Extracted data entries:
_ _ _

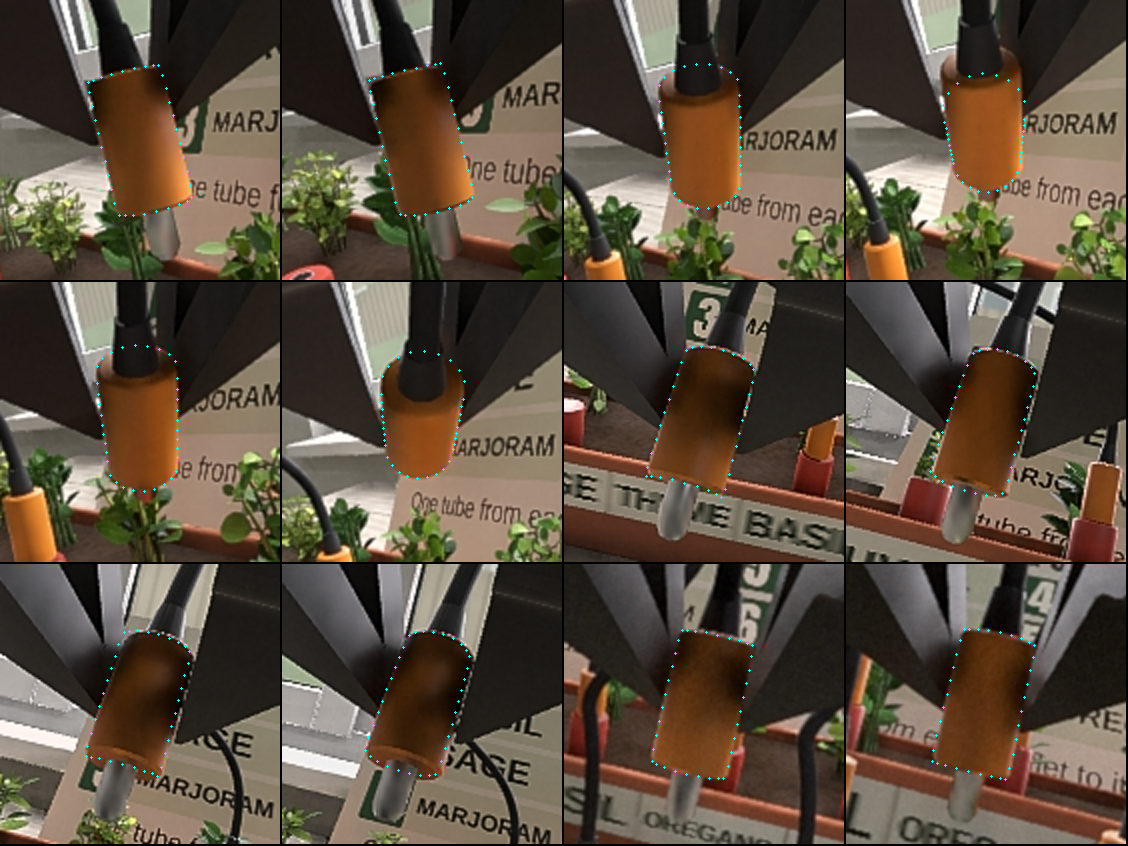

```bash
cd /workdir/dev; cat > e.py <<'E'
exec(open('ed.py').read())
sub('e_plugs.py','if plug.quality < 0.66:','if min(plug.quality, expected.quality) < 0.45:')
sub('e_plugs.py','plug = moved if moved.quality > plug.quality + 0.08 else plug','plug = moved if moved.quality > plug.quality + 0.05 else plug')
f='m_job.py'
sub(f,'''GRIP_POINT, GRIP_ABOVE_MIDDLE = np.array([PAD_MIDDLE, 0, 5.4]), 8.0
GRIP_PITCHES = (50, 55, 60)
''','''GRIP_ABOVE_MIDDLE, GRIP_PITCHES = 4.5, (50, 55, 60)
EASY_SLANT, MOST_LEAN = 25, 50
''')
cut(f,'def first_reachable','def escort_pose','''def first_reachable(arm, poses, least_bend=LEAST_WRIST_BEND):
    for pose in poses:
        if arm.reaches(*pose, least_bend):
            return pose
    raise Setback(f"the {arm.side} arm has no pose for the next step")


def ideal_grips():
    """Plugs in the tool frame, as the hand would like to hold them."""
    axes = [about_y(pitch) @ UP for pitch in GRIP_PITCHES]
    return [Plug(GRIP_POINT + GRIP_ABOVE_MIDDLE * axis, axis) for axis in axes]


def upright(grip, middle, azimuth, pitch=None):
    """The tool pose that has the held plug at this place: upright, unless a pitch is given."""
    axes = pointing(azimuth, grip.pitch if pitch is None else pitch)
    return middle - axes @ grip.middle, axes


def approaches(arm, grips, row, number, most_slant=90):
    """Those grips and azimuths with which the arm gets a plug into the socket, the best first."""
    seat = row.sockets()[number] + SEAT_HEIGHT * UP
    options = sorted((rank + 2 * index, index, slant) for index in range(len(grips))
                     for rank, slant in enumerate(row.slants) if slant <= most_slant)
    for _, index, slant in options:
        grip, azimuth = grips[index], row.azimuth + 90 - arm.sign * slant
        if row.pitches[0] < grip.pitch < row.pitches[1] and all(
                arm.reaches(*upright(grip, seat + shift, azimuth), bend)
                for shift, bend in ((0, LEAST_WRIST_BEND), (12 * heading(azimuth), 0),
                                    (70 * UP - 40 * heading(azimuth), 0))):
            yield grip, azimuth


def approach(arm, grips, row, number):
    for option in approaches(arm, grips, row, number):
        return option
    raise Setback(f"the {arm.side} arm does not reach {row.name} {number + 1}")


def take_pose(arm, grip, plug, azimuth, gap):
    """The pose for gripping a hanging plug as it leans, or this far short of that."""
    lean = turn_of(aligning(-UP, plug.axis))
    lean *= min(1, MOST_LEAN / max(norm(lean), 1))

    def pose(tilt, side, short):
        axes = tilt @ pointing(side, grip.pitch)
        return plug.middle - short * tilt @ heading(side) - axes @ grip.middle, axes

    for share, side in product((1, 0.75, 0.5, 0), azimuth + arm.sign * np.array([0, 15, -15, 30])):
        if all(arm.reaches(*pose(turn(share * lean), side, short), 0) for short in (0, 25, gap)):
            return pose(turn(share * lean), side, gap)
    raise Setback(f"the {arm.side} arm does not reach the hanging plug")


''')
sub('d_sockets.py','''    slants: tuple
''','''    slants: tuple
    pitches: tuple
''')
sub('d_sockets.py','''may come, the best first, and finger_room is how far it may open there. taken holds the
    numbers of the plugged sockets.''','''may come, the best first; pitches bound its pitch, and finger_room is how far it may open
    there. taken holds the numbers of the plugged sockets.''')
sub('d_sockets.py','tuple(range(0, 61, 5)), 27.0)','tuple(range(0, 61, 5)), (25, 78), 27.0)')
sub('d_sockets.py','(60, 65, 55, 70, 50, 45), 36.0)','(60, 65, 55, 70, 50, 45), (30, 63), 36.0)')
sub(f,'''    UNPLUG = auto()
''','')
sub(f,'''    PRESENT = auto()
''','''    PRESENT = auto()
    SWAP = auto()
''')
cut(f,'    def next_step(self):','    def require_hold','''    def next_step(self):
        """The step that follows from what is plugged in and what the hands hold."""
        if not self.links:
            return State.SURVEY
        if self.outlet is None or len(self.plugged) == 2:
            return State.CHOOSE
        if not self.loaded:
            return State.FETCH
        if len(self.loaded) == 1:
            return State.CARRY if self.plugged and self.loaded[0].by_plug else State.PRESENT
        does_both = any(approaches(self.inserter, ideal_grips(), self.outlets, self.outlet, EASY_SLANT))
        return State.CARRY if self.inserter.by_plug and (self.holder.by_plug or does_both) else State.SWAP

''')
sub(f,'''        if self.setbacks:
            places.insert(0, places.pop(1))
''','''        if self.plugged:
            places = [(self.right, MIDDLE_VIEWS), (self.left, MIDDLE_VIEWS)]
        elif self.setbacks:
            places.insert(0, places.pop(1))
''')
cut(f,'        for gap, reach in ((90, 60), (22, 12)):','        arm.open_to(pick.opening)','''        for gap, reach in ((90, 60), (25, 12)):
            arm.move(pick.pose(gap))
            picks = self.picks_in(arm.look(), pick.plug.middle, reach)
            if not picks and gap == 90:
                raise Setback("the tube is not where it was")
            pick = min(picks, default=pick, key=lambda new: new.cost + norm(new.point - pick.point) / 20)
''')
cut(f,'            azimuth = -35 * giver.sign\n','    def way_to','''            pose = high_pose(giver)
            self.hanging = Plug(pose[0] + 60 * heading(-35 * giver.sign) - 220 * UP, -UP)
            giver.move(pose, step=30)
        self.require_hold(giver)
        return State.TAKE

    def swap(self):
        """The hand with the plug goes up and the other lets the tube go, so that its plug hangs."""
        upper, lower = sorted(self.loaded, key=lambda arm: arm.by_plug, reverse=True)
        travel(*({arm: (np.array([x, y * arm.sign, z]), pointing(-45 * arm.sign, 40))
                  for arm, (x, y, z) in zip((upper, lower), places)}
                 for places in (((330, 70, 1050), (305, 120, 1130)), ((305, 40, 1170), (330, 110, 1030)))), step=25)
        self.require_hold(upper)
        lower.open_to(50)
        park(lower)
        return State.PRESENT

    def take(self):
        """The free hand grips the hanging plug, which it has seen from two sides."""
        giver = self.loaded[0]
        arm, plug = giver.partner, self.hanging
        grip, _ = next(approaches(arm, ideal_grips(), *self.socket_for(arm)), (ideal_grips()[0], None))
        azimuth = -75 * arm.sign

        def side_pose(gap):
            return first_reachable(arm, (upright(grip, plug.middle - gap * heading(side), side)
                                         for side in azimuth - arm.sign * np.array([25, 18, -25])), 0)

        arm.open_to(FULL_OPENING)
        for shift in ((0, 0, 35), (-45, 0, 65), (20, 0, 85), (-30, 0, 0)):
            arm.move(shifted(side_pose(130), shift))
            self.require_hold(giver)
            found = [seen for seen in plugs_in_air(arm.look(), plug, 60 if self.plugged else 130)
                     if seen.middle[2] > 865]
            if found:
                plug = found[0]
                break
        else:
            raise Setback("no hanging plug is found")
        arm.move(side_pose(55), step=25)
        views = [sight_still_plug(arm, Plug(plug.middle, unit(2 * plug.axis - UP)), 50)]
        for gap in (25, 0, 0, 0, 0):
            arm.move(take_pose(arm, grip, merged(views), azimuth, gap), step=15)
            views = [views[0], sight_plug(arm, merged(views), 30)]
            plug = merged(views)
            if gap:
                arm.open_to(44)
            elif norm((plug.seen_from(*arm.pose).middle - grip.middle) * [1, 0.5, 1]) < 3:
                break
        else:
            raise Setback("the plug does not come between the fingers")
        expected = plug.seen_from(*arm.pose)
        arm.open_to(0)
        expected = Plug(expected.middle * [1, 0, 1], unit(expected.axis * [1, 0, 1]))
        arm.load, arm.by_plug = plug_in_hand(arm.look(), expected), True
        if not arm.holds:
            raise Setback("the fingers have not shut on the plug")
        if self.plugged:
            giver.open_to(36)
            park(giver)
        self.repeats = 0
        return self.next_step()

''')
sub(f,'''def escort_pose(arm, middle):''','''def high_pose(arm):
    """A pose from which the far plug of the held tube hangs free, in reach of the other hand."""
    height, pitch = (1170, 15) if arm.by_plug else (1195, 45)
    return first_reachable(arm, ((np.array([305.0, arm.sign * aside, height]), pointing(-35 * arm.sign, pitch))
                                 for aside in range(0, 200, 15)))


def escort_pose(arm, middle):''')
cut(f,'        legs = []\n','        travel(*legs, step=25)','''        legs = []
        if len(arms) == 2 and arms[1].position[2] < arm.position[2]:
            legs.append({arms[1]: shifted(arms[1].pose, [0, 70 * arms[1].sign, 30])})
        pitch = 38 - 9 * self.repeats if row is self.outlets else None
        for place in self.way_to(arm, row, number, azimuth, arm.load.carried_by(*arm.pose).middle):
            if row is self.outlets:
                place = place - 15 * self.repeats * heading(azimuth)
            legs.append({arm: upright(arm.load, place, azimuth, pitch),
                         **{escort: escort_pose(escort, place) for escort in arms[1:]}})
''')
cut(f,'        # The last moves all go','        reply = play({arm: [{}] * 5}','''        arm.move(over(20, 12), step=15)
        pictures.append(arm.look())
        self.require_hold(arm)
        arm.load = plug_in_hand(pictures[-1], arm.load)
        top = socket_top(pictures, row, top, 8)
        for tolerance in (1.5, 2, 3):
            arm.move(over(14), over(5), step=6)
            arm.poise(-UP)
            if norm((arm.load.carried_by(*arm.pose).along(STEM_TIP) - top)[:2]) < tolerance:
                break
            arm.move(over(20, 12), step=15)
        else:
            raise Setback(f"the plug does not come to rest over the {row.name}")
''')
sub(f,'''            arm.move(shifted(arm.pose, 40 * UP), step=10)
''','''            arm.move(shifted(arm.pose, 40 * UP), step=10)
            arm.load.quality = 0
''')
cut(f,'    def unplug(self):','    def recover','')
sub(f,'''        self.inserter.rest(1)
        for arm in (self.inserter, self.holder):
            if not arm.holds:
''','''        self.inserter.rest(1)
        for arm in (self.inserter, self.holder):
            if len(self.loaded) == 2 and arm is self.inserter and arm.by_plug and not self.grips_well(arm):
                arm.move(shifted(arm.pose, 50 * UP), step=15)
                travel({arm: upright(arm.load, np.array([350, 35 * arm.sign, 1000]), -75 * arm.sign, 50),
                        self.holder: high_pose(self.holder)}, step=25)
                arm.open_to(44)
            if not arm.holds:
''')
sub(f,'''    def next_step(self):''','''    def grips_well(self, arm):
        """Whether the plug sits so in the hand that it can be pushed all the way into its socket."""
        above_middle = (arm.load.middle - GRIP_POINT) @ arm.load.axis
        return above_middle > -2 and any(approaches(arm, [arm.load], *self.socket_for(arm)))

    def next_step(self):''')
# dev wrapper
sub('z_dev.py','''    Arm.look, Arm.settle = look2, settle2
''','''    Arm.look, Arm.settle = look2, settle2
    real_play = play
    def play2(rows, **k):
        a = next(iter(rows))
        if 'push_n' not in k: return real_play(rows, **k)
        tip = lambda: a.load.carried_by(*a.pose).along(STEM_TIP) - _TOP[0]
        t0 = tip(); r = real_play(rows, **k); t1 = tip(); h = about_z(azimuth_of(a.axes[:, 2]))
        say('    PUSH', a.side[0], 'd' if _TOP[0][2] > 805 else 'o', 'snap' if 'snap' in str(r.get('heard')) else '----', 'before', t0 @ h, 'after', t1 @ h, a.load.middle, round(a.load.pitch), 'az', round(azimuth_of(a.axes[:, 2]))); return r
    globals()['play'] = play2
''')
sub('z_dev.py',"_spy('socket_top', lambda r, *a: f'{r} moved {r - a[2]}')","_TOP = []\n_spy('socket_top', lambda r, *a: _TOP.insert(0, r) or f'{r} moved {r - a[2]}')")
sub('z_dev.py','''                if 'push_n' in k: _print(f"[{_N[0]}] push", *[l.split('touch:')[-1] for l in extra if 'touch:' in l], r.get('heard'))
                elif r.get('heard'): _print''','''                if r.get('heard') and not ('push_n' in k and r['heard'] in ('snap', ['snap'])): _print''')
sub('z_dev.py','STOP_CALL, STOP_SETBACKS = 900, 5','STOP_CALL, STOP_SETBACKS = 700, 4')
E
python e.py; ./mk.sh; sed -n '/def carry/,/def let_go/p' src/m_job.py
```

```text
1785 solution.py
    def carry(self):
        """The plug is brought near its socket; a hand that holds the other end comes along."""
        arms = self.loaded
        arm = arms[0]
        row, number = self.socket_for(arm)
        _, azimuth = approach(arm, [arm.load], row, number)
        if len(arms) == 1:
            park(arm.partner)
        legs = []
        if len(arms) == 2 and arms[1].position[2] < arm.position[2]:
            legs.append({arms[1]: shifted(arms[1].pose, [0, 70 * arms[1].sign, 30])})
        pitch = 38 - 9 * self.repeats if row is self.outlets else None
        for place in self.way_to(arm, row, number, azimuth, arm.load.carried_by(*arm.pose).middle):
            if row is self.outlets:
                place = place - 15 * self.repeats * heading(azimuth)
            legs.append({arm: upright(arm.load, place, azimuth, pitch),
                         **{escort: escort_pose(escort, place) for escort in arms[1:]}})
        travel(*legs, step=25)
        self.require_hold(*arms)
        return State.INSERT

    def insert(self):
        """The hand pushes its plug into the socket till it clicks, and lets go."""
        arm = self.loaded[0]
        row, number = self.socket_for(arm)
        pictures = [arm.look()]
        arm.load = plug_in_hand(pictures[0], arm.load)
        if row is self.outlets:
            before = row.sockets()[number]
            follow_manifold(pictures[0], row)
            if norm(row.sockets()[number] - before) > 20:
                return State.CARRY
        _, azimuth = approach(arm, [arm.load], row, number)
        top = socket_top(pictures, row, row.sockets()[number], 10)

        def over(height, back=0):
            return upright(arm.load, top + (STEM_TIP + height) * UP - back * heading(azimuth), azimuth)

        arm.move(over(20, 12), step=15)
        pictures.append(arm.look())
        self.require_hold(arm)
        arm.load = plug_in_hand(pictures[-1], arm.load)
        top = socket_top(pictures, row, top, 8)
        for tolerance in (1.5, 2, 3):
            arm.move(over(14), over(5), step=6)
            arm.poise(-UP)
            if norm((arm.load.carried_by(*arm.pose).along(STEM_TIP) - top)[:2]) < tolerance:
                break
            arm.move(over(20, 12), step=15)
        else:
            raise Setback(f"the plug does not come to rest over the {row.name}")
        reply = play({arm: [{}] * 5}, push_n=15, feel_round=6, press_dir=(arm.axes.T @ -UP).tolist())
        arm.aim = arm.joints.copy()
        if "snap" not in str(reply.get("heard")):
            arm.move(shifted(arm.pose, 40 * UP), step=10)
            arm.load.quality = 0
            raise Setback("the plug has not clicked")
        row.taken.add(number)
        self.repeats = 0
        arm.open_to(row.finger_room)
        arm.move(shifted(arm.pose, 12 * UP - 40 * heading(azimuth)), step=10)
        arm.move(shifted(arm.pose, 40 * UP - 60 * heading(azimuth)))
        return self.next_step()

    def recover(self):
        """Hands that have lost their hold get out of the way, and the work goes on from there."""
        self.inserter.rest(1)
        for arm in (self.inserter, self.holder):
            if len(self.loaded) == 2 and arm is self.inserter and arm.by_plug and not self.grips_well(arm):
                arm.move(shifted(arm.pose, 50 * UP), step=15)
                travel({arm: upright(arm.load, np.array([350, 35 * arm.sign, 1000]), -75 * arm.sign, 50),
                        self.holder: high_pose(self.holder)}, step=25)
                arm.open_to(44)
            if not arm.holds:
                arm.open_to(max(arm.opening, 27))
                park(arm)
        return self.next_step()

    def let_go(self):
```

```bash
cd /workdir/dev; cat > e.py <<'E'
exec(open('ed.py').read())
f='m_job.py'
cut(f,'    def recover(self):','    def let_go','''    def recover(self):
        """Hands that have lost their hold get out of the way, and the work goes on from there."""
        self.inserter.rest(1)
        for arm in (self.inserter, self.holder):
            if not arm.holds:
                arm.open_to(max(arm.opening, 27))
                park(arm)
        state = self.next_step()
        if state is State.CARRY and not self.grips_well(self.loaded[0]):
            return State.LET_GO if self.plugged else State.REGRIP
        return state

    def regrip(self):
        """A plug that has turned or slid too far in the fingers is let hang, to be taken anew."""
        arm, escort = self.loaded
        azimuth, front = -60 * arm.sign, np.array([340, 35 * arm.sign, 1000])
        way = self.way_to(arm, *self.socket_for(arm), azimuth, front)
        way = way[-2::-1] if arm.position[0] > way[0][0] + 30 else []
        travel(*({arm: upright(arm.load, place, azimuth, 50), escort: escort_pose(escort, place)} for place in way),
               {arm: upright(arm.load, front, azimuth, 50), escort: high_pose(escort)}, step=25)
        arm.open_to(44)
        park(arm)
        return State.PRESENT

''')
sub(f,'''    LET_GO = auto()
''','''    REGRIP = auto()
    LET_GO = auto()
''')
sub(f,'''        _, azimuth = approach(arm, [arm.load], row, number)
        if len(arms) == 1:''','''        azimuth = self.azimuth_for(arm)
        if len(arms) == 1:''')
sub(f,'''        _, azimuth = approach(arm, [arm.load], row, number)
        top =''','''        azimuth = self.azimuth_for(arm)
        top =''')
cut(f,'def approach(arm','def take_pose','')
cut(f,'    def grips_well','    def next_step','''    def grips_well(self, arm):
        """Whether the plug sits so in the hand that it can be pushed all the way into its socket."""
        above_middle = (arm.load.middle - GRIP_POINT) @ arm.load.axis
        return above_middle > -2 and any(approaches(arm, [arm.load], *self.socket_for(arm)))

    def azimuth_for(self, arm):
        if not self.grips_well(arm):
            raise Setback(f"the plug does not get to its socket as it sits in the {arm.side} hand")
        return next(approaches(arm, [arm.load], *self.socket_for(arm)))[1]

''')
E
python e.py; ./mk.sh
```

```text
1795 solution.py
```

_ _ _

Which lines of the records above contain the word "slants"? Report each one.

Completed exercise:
                     for rank, slant in enumerate(row.slants) if slant <= most_slant)
sub('d_sockets.py','''    slants: tuple
''','''    slants: tuple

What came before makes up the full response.